Premièrement, nous souhaitons une approche personnalisée car on ne peut en effet appliquer les mêmes méthodes, anonymes et globalisées, au chômage – qui, nous l'espérons, ne sera plus un chômage de masse mais sera réduit jusqu'à devenir portion congrue, puisque notre objectif est de le ramener à 5 % à la fin du quinquennat. Tout simplement parce qu'on ne traite pas de la même façon un cadre célibataire de trente ans habitant en région parisienne et une femme avec deux enfants, vivant en milieu rural et ayant des difficultés pour se déplacer.

L'offre raisonnable d'emploi doit donc être adaptée à la situation de chacun. Elle doit se fonder sur le projet professionnel que les candidats à l'emploi élaborent avec leur conseiller du service public de l'emploi. Elle doit aussi s'appuyer sur des critères objectifs pour éviter l'arbitraire, assurer une égalité de traitement et garantir l'efficacité du dispositif.

Le deuxième principe est tout aussi important puisqu'il s'agit de l'équilibre entre les droits et les devoirs. Qu'il n'y ait pas de droits sans devoirs est une évidence, qu'il est bon de rappeler, et que, j'imagine, personne sur les bancs de cette assemblée ne saurait contester.

Ce que nous souhaitons, c'est renforcer à la fois les droits et les devoirs, et ce de manière concomitante.

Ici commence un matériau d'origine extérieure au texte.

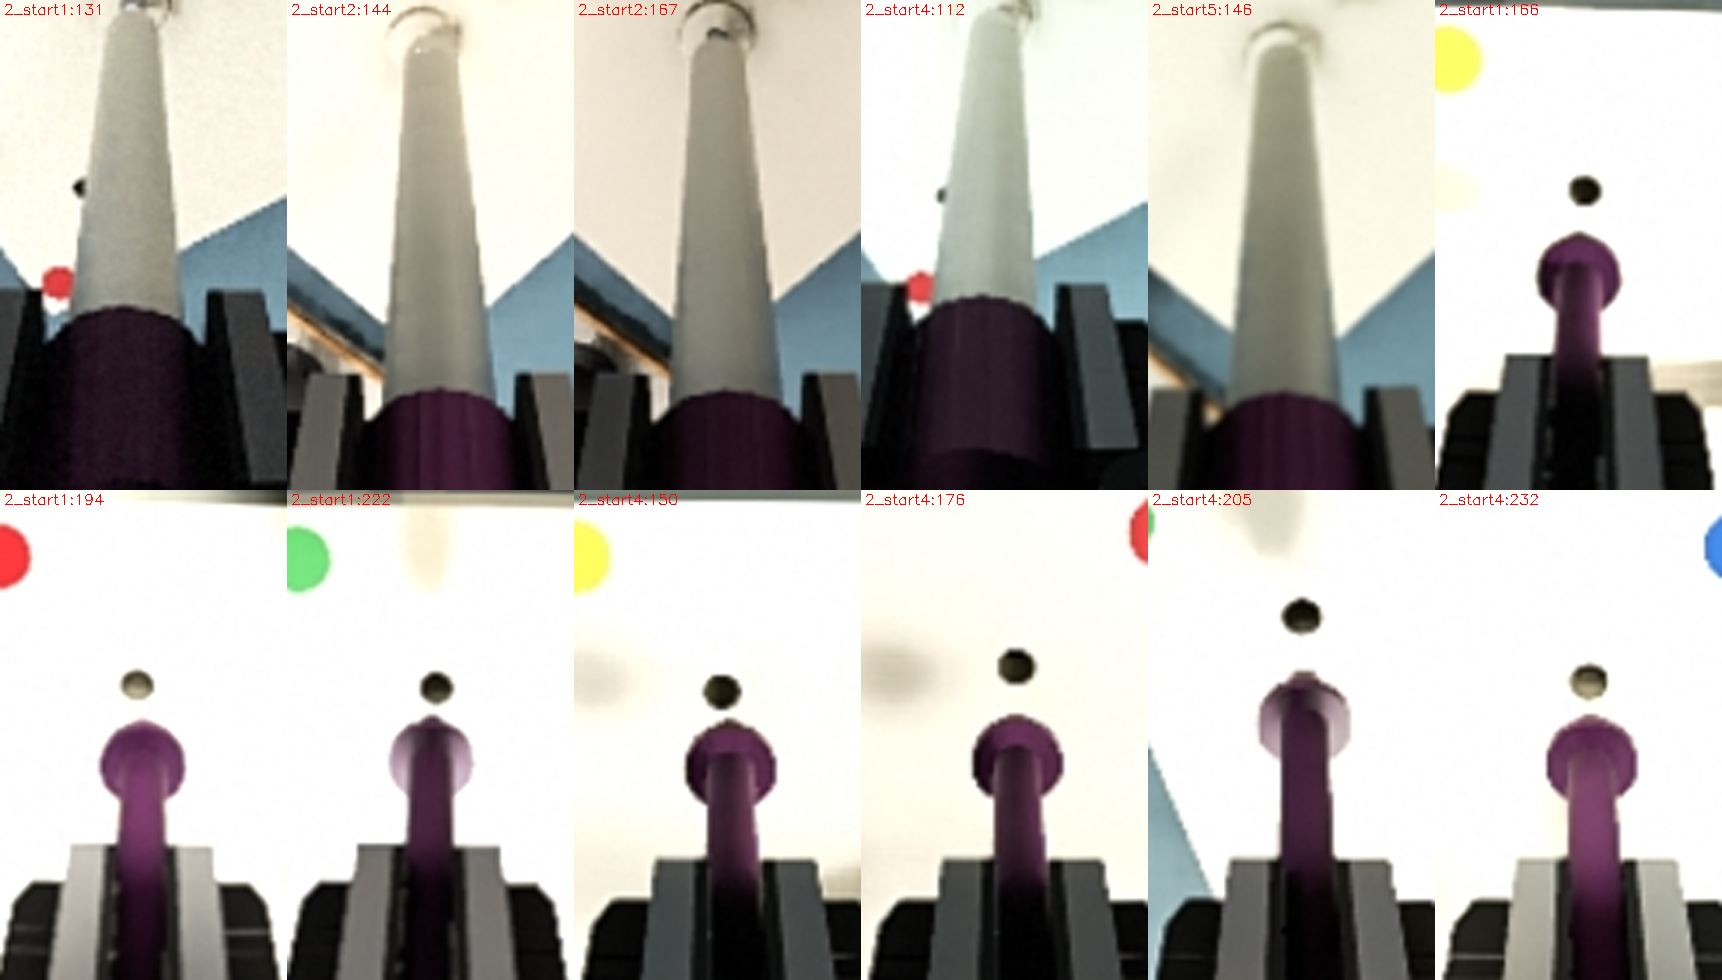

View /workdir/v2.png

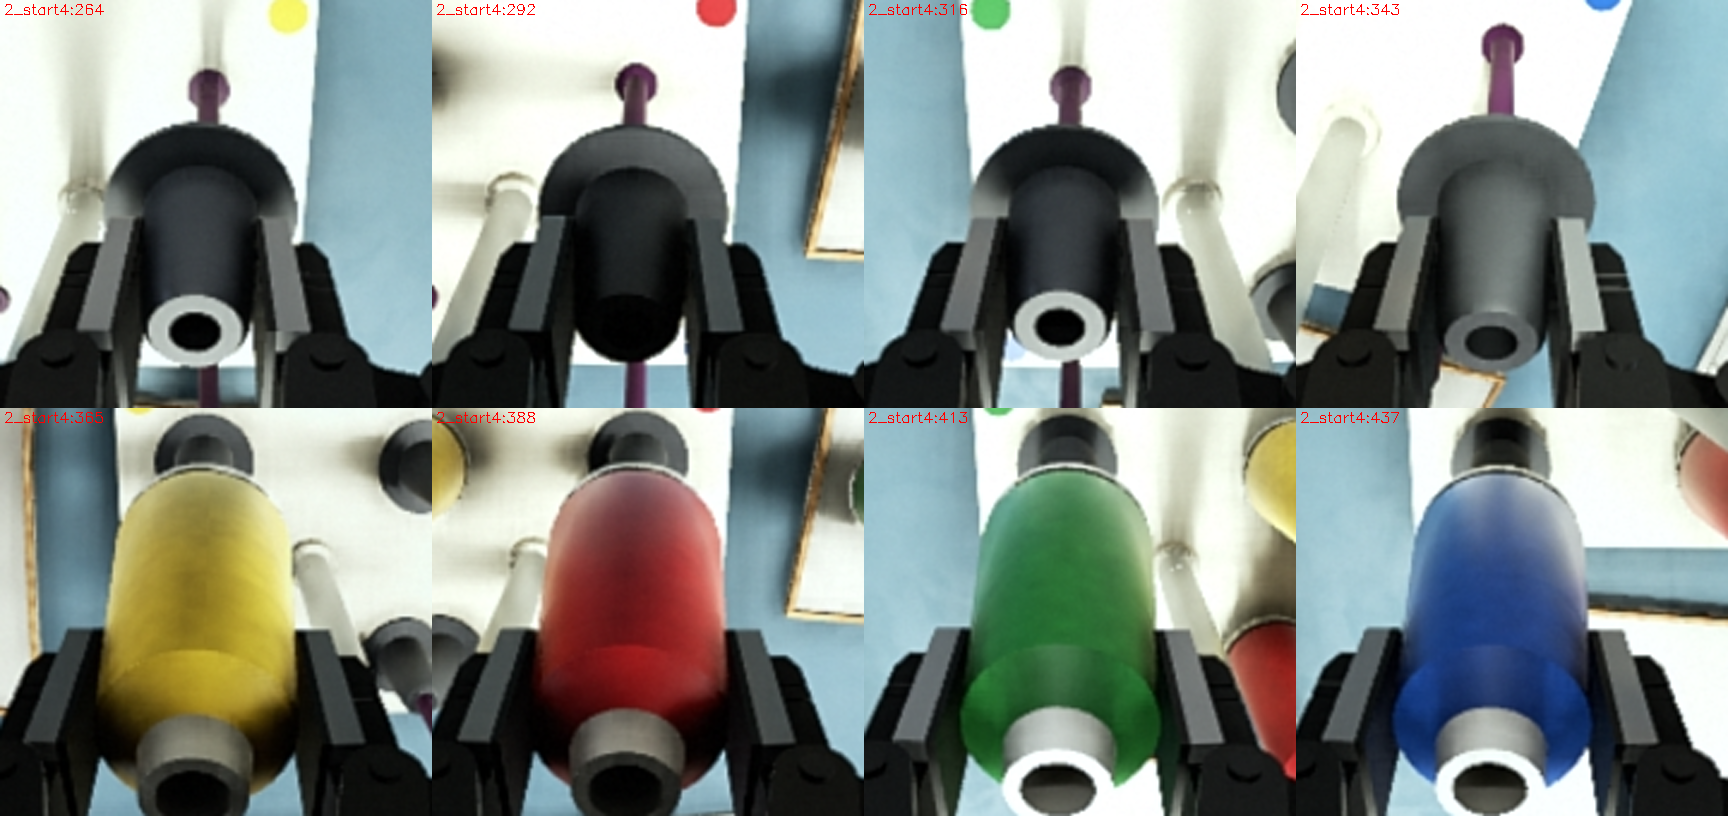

Davantage de droits, cela a été évoqué lors de la discussion sur la fusion entre l'ANPE et les ASSEDIC : c'est tout simplement, dans le cadre de la modernisation du marché du travail, la portabilité de certains droits et la réforme du service public de l'emploi, qui crée un service personnalisé auprès de chaque candidat à l'emploi.

La fusion ANPE-ASSEDIC permettra de déployer davantage de moyens humains au contact des usagers. Elle sera aussi l'occasion de rénover profondément l'offre de service aux demandeurs d'emploi, qu'ils soient indemnisés ou non. Ceux qui ont participé au débat sur la fusion s'en souviennent : il nous avait alors paru important d'offrir un service personnalisé à tous les candidats à l'emploi. Ce que nous souhaitons faire, c'est en quelque sorte du « sur mesure », adapté à chaque cas particulier.

Davantage de devoirs, en contrepartie, c'est tout simplement – ce n'est pas compliqué – accepter une offre d'emploi quand elle est raisonnable, quand elle correspond à ce qui a été défini dans le projet personnalisé.